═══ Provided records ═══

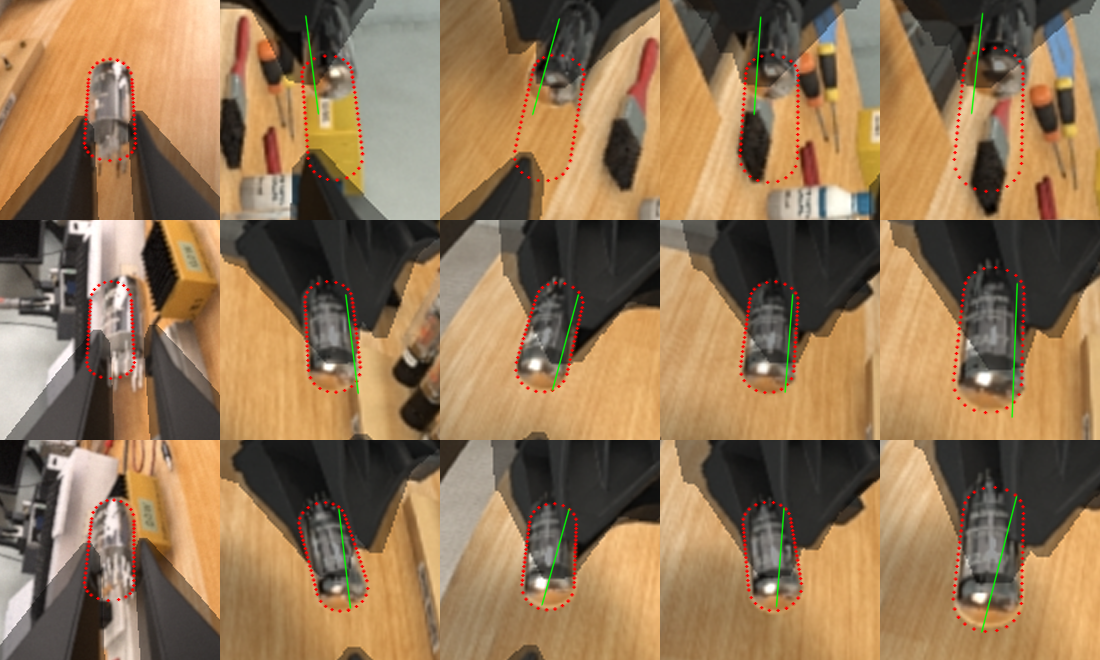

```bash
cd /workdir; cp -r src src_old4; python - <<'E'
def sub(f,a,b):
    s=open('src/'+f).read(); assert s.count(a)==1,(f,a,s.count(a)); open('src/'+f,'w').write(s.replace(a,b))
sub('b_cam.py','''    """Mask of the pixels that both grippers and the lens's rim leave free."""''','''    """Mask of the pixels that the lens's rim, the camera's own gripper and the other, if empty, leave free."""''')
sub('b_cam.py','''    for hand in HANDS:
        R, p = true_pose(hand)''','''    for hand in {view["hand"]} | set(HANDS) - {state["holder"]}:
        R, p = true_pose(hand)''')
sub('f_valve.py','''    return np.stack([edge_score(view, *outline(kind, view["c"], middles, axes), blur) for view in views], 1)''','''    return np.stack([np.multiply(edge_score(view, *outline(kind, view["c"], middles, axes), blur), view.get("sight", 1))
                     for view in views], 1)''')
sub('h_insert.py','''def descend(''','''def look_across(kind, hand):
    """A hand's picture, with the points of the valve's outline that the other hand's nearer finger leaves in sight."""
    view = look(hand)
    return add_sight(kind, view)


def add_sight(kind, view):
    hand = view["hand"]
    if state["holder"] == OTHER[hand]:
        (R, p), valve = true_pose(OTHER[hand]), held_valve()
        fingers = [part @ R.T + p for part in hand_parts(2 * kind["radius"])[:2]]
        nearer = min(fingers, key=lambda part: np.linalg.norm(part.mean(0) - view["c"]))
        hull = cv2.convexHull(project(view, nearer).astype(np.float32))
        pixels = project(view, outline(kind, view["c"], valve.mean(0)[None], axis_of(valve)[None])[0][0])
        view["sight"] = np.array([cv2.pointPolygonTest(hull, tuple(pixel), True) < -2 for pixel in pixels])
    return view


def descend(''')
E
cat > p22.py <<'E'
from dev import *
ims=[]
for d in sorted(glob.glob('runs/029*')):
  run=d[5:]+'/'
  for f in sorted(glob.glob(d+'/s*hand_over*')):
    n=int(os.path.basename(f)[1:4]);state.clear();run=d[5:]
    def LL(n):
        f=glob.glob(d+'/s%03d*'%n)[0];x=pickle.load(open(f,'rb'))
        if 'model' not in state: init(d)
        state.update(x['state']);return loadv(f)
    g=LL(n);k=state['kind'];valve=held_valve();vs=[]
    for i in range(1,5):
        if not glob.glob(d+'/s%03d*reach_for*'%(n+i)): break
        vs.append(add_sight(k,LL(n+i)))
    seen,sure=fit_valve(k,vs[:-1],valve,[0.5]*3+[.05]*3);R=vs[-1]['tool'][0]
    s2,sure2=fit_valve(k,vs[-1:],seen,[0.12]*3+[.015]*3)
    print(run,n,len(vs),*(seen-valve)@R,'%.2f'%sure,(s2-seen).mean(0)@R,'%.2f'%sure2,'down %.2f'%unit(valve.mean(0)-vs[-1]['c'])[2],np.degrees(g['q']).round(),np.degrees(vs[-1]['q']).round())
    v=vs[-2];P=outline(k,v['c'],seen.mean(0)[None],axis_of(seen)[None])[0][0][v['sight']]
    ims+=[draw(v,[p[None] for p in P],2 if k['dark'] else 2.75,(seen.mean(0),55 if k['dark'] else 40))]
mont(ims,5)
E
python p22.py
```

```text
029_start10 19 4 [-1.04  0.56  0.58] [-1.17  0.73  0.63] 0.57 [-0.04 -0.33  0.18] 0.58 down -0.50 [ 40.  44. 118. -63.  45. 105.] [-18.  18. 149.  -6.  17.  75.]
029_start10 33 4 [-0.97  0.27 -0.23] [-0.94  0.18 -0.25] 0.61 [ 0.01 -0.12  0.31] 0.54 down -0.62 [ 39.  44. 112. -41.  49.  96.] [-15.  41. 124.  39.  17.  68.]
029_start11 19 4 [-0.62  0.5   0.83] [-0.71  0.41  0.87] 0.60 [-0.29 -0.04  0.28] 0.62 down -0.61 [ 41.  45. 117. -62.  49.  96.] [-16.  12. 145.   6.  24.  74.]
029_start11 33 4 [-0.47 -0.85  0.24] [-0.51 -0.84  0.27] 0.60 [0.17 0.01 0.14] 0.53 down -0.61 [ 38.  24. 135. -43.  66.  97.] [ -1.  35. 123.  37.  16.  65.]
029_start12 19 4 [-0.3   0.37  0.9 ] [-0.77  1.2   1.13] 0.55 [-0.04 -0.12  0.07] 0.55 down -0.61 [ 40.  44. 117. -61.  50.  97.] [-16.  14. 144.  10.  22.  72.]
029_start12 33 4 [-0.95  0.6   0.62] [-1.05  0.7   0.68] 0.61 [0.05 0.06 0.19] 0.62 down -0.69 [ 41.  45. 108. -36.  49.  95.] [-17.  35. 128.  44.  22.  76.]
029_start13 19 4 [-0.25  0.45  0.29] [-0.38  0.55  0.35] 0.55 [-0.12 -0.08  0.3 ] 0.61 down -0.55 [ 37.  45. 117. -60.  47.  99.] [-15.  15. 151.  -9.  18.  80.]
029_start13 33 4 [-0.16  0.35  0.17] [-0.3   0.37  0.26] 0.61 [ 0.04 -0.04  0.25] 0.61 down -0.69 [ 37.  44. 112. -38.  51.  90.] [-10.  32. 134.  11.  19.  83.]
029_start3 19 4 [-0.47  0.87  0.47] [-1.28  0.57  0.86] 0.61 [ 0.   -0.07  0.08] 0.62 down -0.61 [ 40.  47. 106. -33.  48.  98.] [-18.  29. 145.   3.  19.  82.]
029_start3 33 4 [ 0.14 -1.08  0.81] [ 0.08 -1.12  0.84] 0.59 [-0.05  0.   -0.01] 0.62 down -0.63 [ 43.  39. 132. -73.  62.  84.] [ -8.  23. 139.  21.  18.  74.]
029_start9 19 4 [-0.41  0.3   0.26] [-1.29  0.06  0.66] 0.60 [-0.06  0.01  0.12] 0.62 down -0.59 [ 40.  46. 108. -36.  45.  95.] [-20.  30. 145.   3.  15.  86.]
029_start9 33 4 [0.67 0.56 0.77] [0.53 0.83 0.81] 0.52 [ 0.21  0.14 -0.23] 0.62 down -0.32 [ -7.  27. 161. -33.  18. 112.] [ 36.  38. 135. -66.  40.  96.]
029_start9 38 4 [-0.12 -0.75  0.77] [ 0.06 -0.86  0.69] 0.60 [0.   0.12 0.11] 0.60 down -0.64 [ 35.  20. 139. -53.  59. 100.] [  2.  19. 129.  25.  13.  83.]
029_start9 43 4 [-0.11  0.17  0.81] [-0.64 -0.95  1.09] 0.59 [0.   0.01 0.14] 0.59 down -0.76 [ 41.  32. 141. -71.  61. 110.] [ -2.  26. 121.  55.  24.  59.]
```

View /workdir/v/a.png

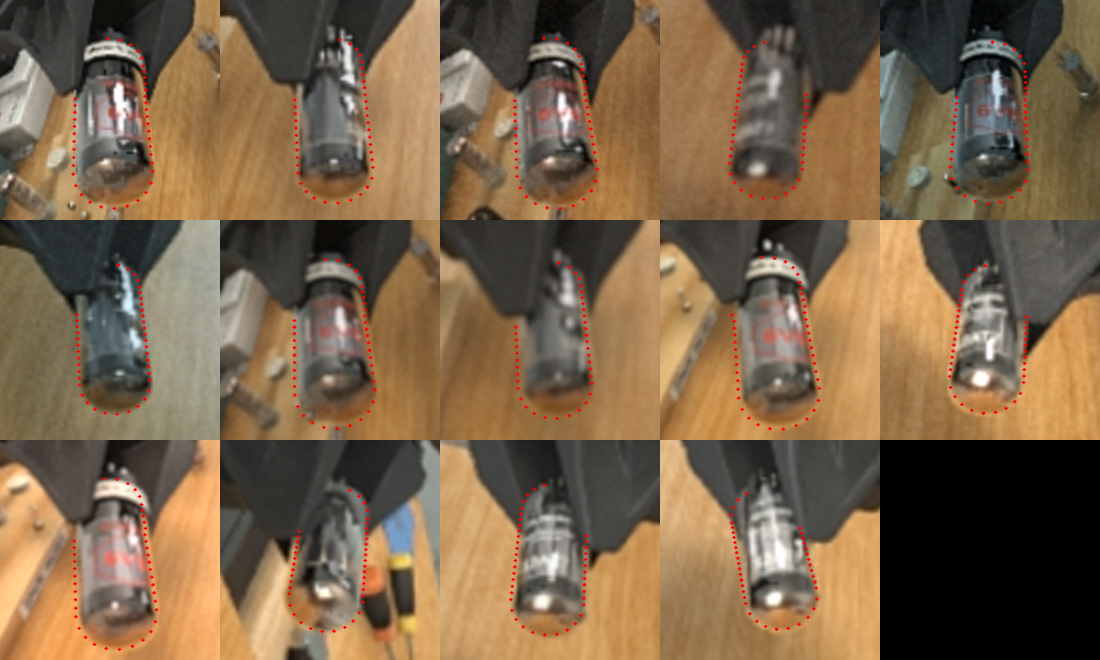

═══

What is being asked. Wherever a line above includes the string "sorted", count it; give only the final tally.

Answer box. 2